First, you walk 1 meter (halfway).
Then, you walk 0.5 meters (half of what's left).
Then, you walk 0.25 meters...

Will you ever actually punch through the wall? No! Your total distance will get closer and closer to 2 meters, but never exceed it. This is a convergent series.

When does a series converge?

A geometric series only has a Sum to Infinity (\(S_\infty\)) if the common ratio \(r\) is between -1 and 1.
In math notation, we write this as: \(|r| < 1\).

If \(r = 2\), the numbers just keep getting bigger and bigger (divergent), so the sum would be infinity!

The Sum to Infinity Formula

If \(|r| < 1\), the sum is incredibly simple:
\(S_\infty = \frac{a}{1 - r}\)

Did you know?

This formula is why recurring decimals work! The decimal \(0.3333...\) is actually a geometric series: \(\frac{3}{10} + \frac{3}{100} + \frac{3}{1000}...\) where \(a = 0.3\) and \(r = 0.1\). Using the formula: \(S_\infty = \frac{0.3}{1 - 0.1} = \frac{0.3}{0.9} = \frac{1}{3}\).

Key Takeaway: You can only find \(S_\infty\) if the numbers are getting smaller (specifically, if \(|r| < 1\)).

4. Common Pitfalls and Tips

• The "n-1" Trap: Remember \(u_n\) uses \(r^{n-1}\), but \(S_n\) uses \(r^n\).
• Negative Ratios: If \(r\) is negative, like -0.5, your terms will jump between positive and negative.

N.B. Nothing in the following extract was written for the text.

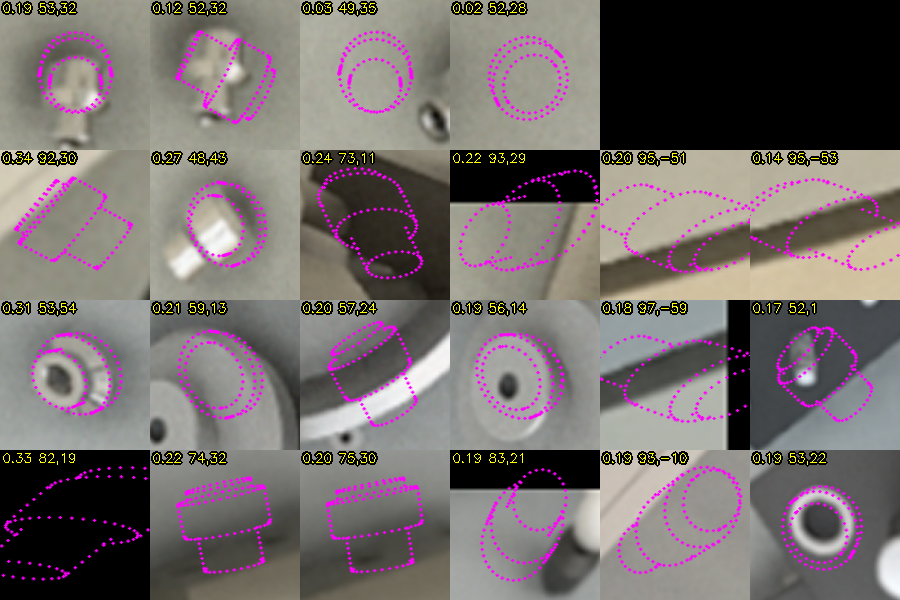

When using the sum formula, always put negative numbers in brackets on your calculator: \((-0.5)^n\).
• Solving for \(n\): If a question asks "How many terms are needed for the sum to exceed 1000?", you will likely need to use Logarithms to solve for the power \(n\).

5. Modelling with Geometric Series

In your exam, you might see "real-world" questions. These are usually about money or growth.

Analogy: Compound Interest
If you put £1000 in a bank with 5% interest, next year you have \(1000 \times 1.05\). The year after, you have \((1000 \times 1.05) \times 1.05\).
This is a geometric sequence where \(a = 1000\) and \(r = 1.05\).

Important Tip for Modelling: Read carefully to see if the first term starts at Year 0 or Year 1. This affects whether your power is \(n\) or \(n-1\). Drawing a quick timeline for the first 3 terms often clears up the confusion!

Chapter Summary

• Geometric Sequence: Multiply by \(r\) every time.
• \(n\)th term: \(u_n = ar^{n-1}\).
• Sum of \(n\) terms: \(S_n = \frac{a(1-r^n)}{1-r}\).
• Sum to infinity: \(S_\infty = \frac{a}{1-r}\), provided that \(|r| < 1\).
• Modelling: Use these tools to solve problems involving percentages, population, and finance.